Jenny ran slightly ahead of him through the uneven lane between the houses, making straight for the steep, cobbled street which led down to the sea. The handful of shops had mostly closed already — grocers, butchers, fishing-gear specialists — and there were very few holiday-makers about. Probably at this hour the Westport landladies were serving up their evening meals and the campers were tending their Calor-gas stoves.
But the craft shop was still open, with its clusters of open sandals hanging like strings of Spanish onions outside. Usually Matt didn’t give it a glance, but this evening he stopped to look curiously at the handmade leather bags and snakeskin belts. An idea was forming slowly in his mind.

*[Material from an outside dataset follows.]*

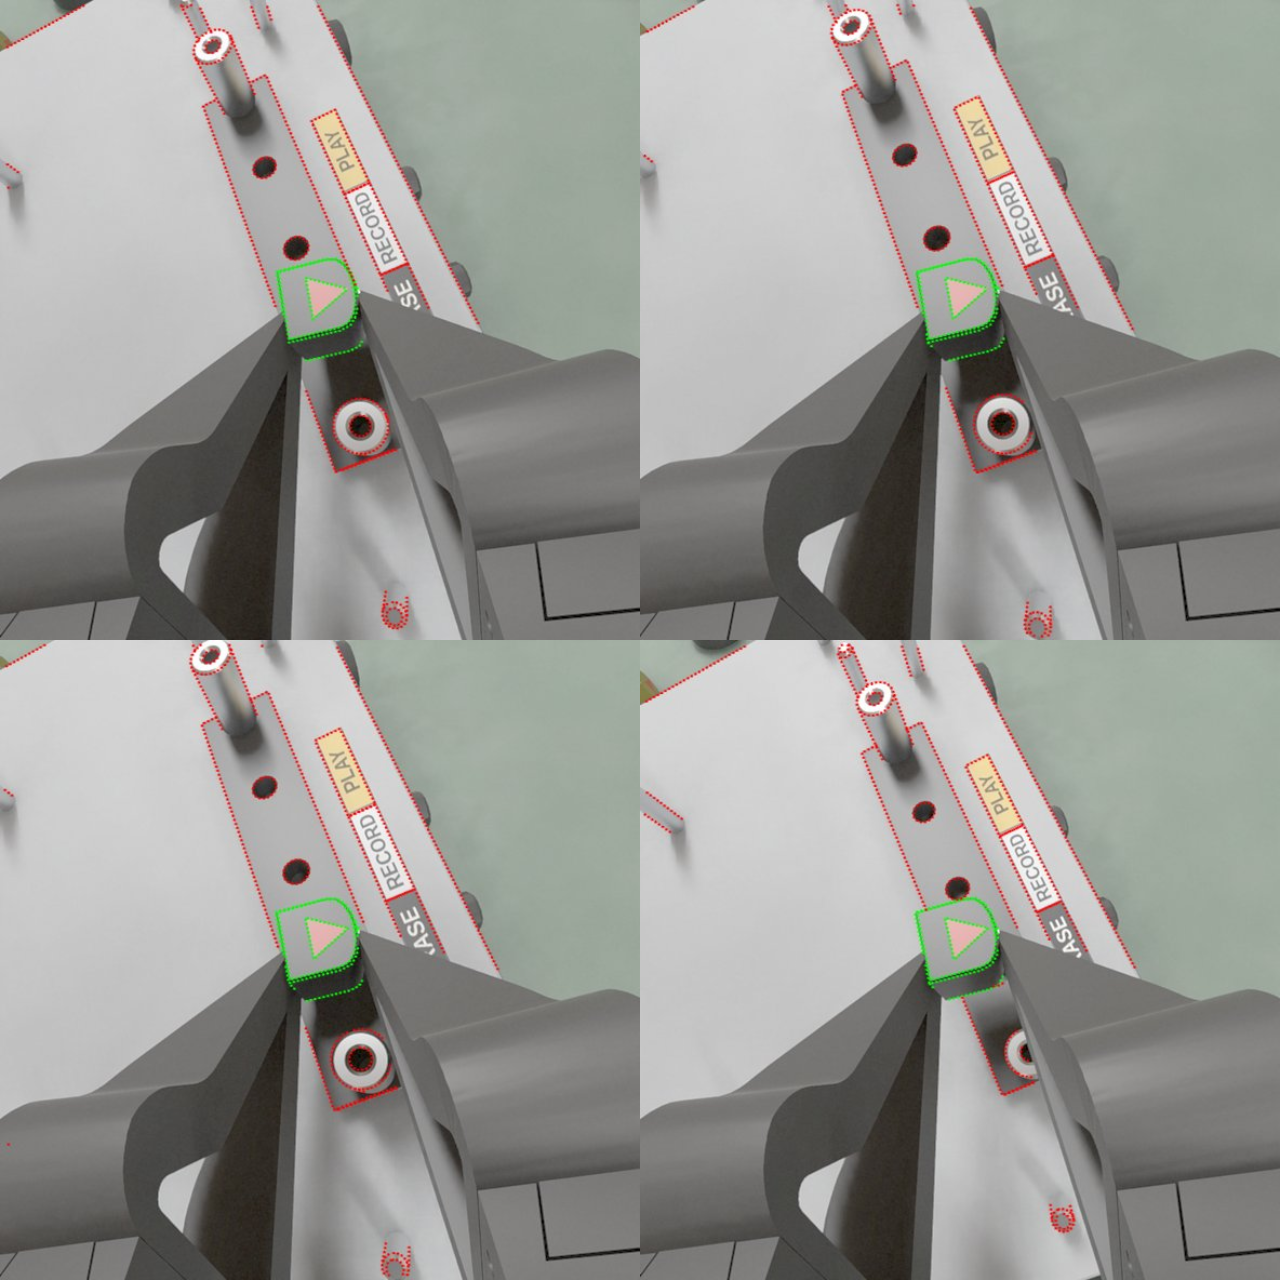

‘That bag’s crocodile skin!’ Jenny told him excitedly, cutting across his thoughts. ‘We learned about crocodiles at school. Some countries have special farms where they breed them for the skins.’
‘Aren’t they dangerous?’
Inside the shop a girl was tidying up ready to close for the day. She was tall, with straight dark-brown hair drawn back and tied with a ribbon; typically she wore a peasant smock of dull yellow ochre with a brown sash. She looked up and smiled at him through the display of coloured scarves and raffia hats. Or was it at Jenny?
‘Not if you keep out of their way,’ Jenny was saying, as practical as her mother. ‘Let’s see the boats.’

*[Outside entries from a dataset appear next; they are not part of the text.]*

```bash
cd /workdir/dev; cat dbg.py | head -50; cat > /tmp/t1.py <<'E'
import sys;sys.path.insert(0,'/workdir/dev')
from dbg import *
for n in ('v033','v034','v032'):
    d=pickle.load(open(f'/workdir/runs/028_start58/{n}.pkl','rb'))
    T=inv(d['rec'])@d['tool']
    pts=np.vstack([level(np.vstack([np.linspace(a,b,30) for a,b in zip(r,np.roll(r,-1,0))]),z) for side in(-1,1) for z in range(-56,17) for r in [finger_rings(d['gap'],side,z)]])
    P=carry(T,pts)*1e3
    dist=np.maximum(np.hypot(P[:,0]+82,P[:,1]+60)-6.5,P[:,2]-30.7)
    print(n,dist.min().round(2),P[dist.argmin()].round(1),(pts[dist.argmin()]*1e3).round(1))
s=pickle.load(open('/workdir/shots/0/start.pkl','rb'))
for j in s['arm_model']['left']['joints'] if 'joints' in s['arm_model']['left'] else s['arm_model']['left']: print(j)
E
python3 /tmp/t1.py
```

He let her pull him away from the shop window in the direction of the harbour. She chattered about all she intended to do that holiday, but he only half listened. Westport seemed so peaceful, it was almost unreal. The smell of the seaweed, swooping seagulls, fishing nets draped over the walls, the winking of the lighthouse on the horizon as the sky darkened, the murmur of the waves against the rocks… Slowly he felt the tensions inside him easing.
Of course the sea had always held dangers — the lifeboat on the slipway was a reminder — but they were familiar because they’d always been there. They were older than man himself. The worms were a new threat.